Script blocks are found within states. The following example shows a typical state structure:
Main [
Steady state statement; { active while Main is active }
Another steady state statement; { active while Main is active } If <test_expression> State2; { active while Main is active }
[ { this block active only when test_expression becomes true }
Script statement 1;
Script statement 1; { last statement of the script. }
] { end of script section. }
Another steady state statement; { also active, just like the }
{ ones before the script block }
]
State2 [
Another steady state statement; { active if State2 is active }
Another steady state statement; { active if State2 is active }
]
Execution begins with state Main active. All statements within it, including the one beginning with If are in Steady State and therefore are active as long as Main is active.
When the test expression becomes true, the script statements run in order. Because the script's action statement ends with another state name (State2), control transfers from Main to State2 when the script finishes.

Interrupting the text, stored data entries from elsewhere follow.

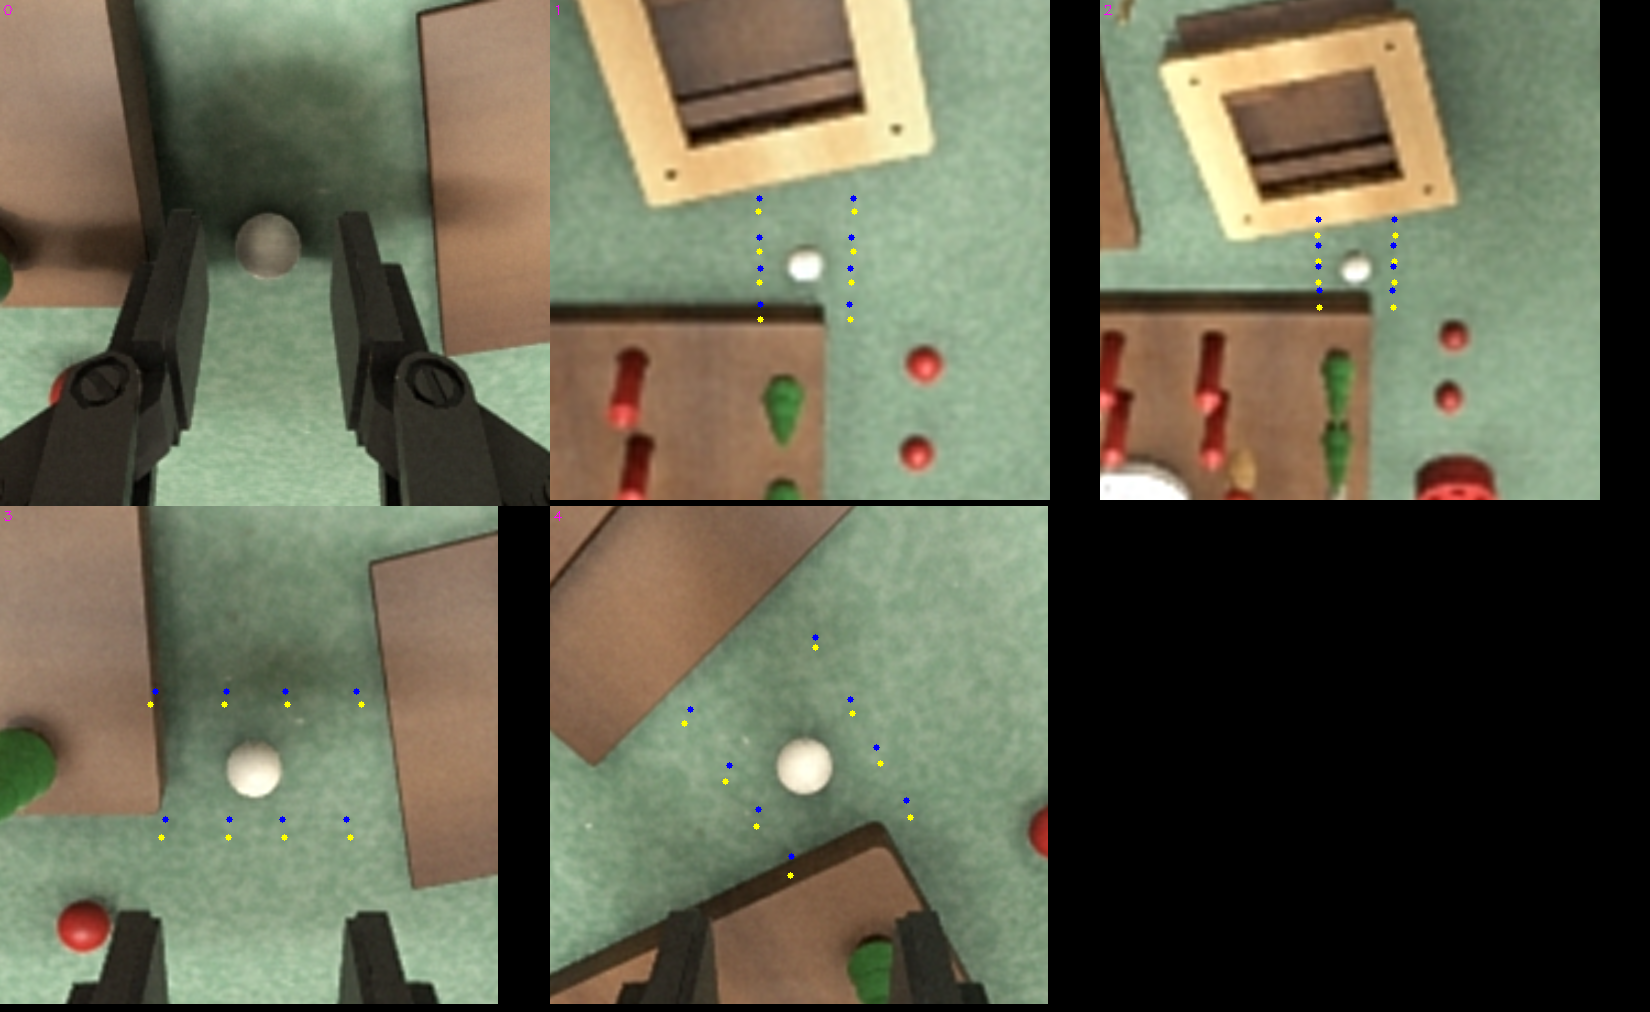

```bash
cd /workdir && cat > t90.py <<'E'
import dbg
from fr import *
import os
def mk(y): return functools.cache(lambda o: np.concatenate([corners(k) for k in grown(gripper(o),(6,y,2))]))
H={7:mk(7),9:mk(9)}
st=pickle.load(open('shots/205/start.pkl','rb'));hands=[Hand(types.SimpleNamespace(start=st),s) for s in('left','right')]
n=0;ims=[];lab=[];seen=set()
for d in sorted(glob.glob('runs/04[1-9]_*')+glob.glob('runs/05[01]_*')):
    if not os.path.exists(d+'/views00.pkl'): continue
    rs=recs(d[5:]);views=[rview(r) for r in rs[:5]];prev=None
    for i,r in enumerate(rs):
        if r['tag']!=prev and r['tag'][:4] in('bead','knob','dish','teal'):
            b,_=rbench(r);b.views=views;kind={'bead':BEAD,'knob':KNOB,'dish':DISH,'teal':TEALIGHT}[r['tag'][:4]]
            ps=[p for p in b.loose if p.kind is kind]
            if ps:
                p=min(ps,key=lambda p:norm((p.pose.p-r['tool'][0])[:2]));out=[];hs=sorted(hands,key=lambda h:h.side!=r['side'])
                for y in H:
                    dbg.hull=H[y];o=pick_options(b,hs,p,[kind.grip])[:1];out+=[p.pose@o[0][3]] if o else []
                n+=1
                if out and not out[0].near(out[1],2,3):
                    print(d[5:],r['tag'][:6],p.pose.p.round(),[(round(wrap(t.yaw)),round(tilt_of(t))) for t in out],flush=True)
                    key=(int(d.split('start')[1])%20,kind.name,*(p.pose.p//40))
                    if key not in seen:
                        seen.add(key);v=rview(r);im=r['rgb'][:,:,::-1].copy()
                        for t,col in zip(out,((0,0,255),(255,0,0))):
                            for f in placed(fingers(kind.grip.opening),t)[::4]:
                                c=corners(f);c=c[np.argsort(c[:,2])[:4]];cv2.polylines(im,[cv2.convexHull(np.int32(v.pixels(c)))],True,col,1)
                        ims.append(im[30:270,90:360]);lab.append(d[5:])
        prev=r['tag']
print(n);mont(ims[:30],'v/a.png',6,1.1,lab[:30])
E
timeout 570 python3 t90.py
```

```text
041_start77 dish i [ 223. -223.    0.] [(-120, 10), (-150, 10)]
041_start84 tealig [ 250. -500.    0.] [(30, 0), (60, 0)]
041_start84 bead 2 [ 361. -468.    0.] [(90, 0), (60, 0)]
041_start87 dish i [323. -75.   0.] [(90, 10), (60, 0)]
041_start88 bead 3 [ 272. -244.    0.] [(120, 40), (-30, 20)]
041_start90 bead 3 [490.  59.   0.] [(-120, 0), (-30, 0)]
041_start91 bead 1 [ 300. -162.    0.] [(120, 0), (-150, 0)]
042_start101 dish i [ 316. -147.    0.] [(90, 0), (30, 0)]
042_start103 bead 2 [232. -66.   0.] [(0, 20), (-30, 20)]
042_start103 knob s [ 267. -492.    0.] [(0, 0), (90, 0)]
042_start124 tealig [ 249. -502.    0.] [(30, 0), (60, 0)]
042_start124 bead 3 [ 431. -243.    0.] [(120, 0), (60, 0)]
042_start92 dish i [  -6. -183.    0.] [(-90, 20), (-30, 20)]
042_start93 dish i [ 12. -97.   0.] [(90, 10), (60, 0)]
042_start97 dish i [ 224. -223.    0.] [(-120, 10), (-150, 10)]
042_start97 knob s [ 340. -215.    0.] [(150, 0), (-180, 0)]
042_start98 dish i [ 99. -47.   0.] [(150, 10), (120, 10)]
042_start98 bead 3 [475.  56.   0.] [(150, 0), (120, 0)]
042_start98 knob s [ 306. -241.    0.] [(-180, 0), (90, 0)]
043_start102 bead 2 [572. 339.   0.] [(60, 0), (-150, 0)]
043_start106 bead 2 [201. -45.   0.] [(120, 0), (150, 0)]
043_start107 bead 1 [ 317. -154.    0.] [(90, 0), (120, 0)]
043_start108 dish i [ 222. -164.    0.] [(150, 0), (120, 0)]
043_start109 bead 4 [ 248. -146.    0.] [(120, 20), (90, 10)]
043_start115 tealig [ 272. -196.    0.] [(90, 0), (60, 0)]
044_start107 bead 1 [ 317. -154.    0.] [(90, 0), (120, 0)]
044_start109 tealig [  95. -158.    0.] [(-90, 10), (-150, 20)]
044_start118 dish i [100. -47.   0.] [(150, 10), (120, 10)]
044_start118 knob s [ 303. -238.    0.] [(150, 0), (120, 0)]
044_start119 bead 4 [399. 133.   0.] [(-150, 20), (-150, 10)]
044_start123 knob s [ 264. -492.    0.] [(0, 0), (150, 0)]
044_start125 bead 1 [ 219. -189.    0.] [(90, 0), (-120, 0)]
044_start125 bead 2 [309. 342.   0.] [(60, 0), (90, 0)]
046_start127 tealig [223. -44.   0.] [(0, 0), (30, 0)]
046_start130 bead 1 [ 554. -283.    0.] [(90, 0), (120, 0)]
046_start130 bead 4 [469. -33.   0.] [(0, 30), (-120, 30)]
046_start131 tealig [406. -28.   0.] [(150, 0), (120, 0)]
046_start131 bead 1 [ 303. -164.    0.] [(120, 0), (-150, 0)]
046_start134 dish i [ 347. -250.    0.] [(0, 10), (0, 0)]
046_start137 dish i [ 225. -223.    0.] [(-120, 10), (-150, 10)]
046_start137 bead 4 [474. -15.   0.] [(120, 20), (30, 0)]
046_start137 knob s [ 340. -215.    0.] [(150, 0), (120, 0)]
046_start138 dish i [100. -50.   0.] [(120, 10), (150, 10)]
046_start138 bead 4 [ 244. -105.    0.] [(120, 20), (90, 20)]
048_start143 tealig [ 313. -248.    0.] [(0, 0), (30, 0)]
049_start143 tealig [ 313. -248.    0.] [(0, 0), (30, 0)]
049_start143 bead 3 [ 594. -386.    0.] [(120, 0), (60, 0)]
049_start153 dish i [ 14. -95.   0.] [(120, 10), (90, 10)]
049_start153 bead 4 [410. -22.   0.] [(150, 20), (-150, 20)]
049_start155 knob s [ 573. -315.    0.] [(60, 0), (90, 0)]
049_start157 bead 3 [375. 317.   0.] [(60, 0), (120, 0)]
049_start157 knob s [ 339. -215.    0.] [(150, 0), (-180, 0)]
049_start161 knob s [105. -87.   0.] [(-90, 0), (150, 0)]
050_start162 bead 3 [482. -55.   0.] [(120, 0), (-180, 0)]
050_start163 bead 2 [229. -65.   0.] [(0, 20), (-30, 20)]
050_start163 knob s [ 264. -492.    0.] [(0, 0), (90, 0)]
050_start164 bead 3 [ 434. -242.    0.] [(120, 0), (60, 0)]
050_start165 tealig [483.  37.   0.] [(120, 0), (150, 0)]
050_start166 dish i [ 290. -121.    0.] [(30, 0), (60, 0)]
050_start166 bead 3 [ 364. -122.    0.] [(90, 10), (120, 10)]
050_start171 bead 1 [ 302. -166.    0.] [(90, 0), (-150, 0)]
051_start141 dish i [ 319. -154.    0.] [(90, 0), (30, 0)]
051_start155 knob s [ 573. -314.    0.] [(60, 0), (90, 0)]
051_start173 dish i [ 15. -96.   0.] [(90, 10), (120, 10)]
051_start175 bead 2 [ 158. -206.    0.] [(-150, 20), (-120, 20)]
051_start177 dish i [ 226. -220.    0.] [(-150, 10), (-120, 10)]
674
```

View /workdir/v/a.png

The statements within a script are referred to as "script statements". This is an important distinction when referring to VTScada's extensive function library. Many functions can only be used in a script, while others can only be used in steady state.
Note also that functions that can only be used in a script cannot be used in a tag expression.
Module
A module is a collection of states, variables declarations, parameters (if needed) and possibly, other modules. Modules are separate tasks that are run simultaneously in the system. Similar to a class in other programming languages.
Any given module may be run any number of times (limited only by system resources). Each running copy of a module is called an instance, and has its own set of variables and conditions. Each instance of a module runs independently of all others. For example, every I/O tag in your application is a separate instance of the module that defines how an I/O tag works.
When designing a system, it may be helpful to assign each physical entity of the system to a particular module, and to make the states of that module correspond with the physical entity's actual physical state. For example, your system might have a module called Turbine, with four states, SpoolingUp, SpoolingDown, Running and Stopped. Physical entities composed of other smaller objects may be represented by a module that contains other modules inside of it, such as a module called Pump that has two child modules called Valve and Motor. Between child and parent modules, there exists a powerful relationship known as inheritance, whereby child modules may share some or all aspects of their parent's character, such as variables, or characteristics that the parent module has inherited from its parent. The concept of inheritance applies to all ancestors of a module, not simply its immediate parent.